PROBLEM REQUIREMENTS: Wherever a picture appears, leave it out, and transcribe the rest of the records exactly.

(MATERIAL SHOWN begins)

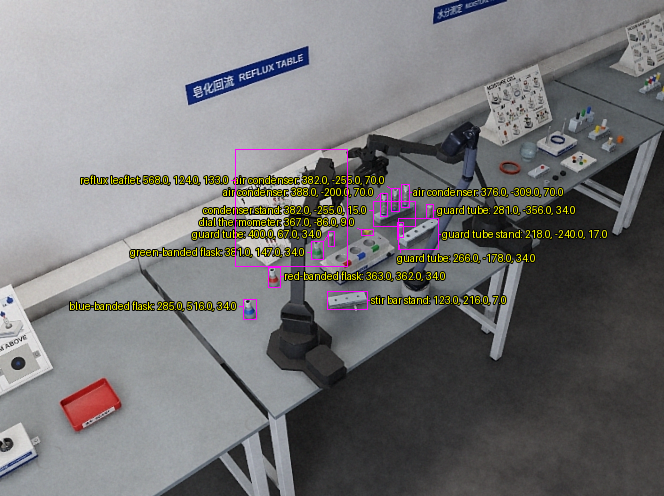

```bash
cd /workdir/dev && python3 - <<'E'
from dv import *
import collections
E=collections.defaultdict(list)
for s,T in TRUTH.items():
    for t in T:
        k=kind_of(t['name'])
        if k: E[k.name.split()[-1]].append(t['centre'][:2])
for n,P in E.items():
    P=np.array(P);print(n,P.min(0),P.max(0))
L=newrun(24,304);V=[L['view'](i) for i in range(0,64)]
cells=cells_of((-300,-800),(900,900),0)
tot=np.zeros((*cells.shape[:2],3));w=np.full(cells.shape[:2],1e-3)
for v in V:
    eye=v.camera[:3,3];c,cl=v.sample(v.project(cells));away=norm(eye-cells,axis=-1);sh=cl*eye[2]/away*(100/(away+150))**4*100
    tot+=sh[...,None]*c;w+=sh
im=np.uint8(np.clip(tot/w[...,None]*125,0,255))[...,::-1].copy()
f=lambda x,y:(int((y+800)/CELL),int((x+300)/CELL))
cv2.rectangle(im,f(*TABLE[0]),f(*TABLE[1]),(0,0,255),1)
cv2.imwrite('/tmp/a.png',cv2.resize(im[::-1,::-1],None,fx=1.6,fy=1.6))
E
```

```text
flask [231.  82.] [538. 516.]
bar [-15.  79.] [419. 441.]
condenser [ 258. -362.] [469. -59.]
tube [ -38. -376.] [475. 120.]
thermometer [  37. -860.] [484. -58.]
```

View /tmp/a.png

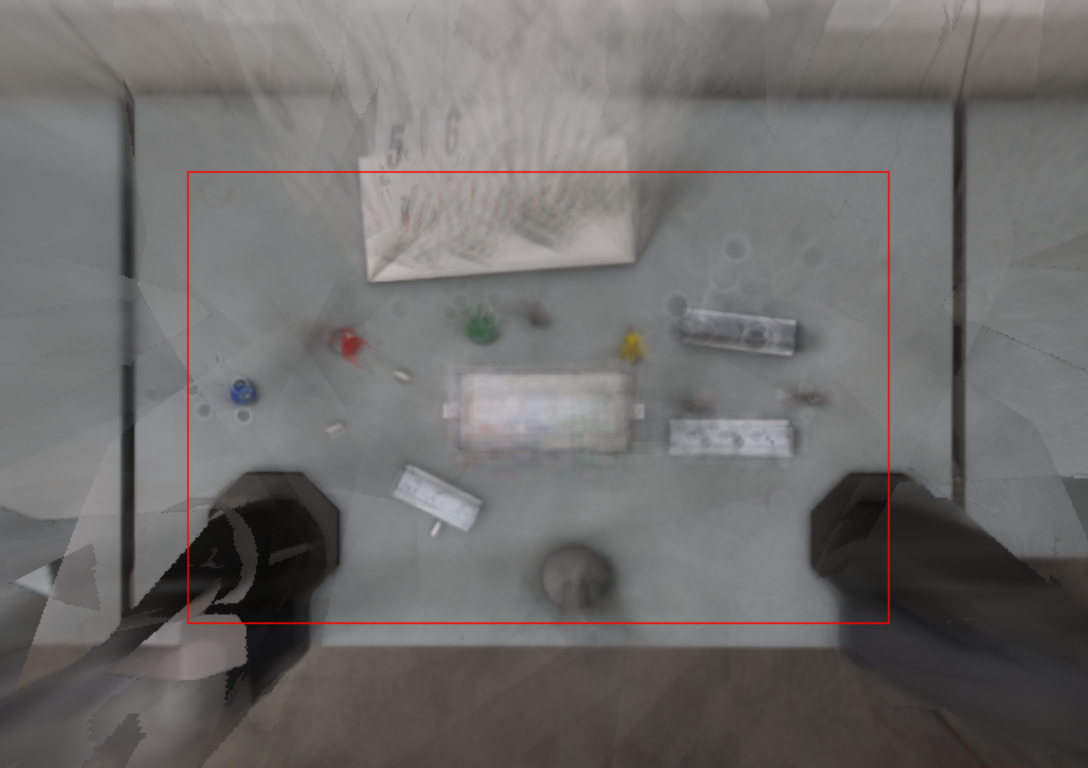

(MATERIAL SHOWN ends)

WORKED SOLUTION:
```bash
cd /workdir/dev && python3 - <<'E'
from dv import *
import collections
E=collections.defaultdict(list)
for s,T in TRUTH.items():
    for t in T:
        k=kind_of(t['name'])
        if k: E[k.name.split()[-1]].append(t['centre'][:2])
for n,P in E.items():
    P=np.array(P);print(n,P.min(0),P.max(0))
L=newrun(24,304);V=[L['view'](i) for i in range(0,64)]
cells=cells_of((-300,-800),(900,900),0)
tot=np.zeros((*cells.shape[:2],3));w=np.full(cells.shape[:2],1e-3)
for v in V:
    eye=v.camera[:3,3];c,cl=v.sample(v.project(cells));away=norm(eye-cells,axis=-1);sh=cl*eye[2]/away*(100/(away+150))**4*100
    tot+=sh[...,None]*c;w+=sh
im=np.uint8(np.clip(tot/w[...,None]*125,0,255))[...,::-1].copy()
f=lambda x,y:(int((y+800)/CELL),int((x+300)/CELL))
cv2.rectangle(im,f(*TABLE[0]),f(*TABLE[1]),(0,0,255),1)
cv2.imwrite('/tmp/a.png',cv2.resize(im[::-1,::-1],None,fx=1.6,fy=1.6))
E
```

```text
flask [231.  82.] [538. 516.]
bar [-15.  79.] [419. 441.]
condenser [ 258. -362.] [469. -59.]
tube [ -38. -376.] [475. 120.]
thermometer [  37. -860.] [484. -58.]
```

View /tmp/a.png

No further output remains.